Mr. Fanwell greeted the newcomer cordially, bestowing on him a smile so ingratiating as to put Collins immediately at ease.

"You've probably read a bit about Collins in the papers lately," remarked Cooper.

"Not the Mr. Collins mentioned in connection with the Whitmore case?" asked the detective innocently.

"Yes, that's me!" mumbled Collins. Then, in a burst of drunken unconcern,—"And if you want to turn your back on me too, why, you and Tom may do so!"

"Not at all, not at all!" Fanwell hastened to assure him. "I'm glad to know you. Won't you join us in a drink?"

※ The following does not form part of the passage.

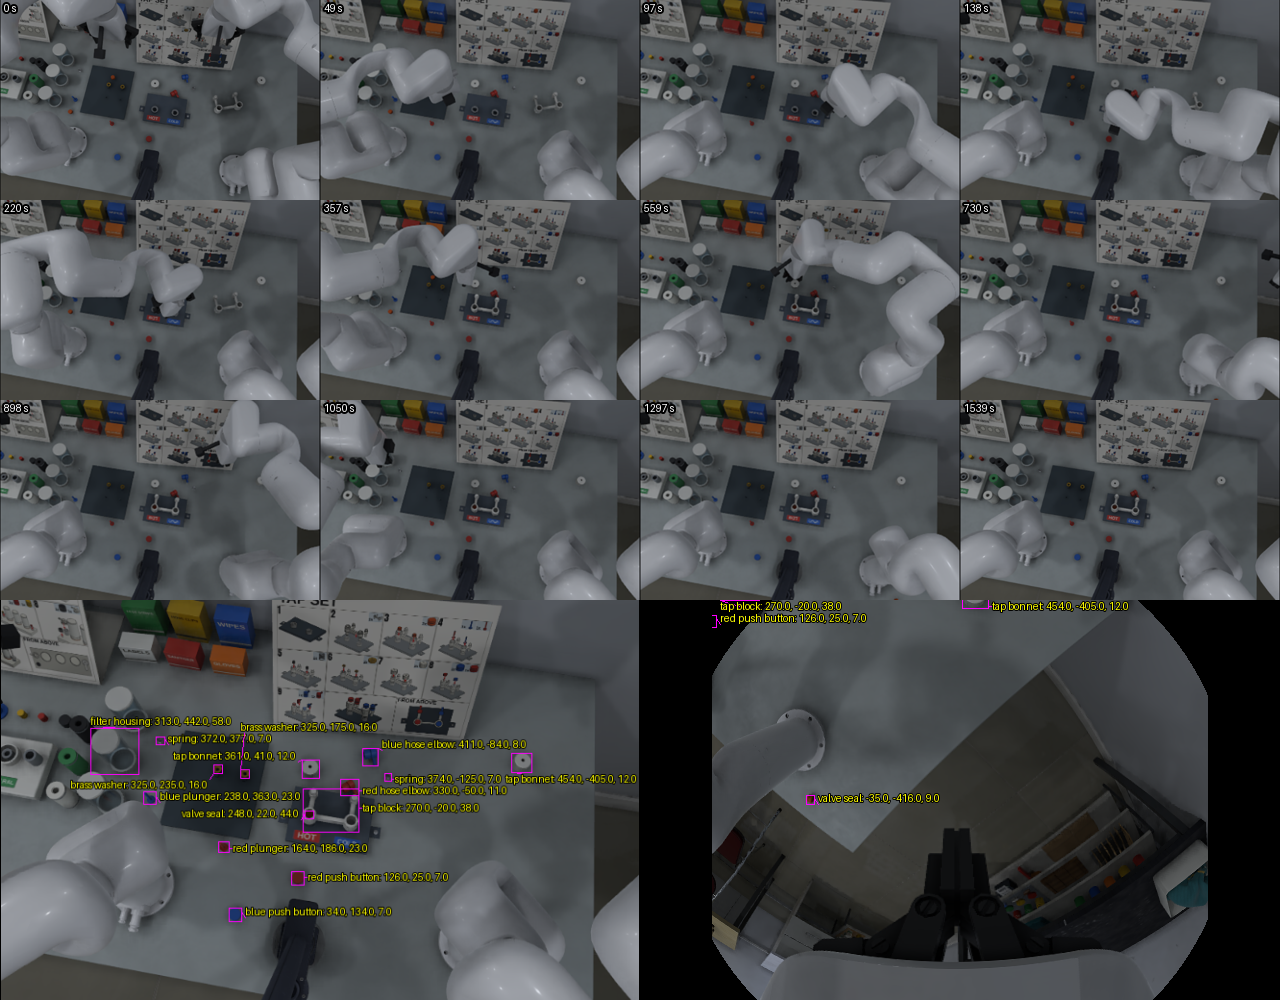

The invitation seemed to mollify Collins. He smiled foolishly and dropped into a chair. But the cold shrugs, the averted faces which he had met all afternoon still preyed on his mind, and, under the stimulus of a fresh drink, he opened the floodgates of his wrath.

"They're a lot of spineless jellyfish in this town," he drawled. "They all believe I killed Whitmore. Well, I'm not saying whether I did or not. But suppose I did kill him? Ain't a man got the right to defend his home? What's this country coming to when a viper can sneak into another man's house and steal his wife? The papers say that I went around threatening to kill him. Well, I did. And I meant it, too. Why, that yellow cur was sending letters to my wife urging her to leave me. What do you think of that?"

Fanwell and Cooper shook their heads gravely, as if in sympathy with him.

"He dishonored my home!" Collins exclaimed with added vehemence. "He stole my wife—he tried to steal her," he corrected with a sly grin. "And that thieving brother of hers was in sympathy with him! Ever heard of anything like that before? A brother approving the liaison between 'em? And now Ward's bank has busted and I'm ruined! Fine state of affairs—what?"

Collins looked musingly out of the window. He was in a talkative mood, yet Fanwell dared not prompt him into further revelations. To manage a drunken man, or one half-drunk, requires exceptional tact. Once his suspicions are aroused, it is impossible to allay them.